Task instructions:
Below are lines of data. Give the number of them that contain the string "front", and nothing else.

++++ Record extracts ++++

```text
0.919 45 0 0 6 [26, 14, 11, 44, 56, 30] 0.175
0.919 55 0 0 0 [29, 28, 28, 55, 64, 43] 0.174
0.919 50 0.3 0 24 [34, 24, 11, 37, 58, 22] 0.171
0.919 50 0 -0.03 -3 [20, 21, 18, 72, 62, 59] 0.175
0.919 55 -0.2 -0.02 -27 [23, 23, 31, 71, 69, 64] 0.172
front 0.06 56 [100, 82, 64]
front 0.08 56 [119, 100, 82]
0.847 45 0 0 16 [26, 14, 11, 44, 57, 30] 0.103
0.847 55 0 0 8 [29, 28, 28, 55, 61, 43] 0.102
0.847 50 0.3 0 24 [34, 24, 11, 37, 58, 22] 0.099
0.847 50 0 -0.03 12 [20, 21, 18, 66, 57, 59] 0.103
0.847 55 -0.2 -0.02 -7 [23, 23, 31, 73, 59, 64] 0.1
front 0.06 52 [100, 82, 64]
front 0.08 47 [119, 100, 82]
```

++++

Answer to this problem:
4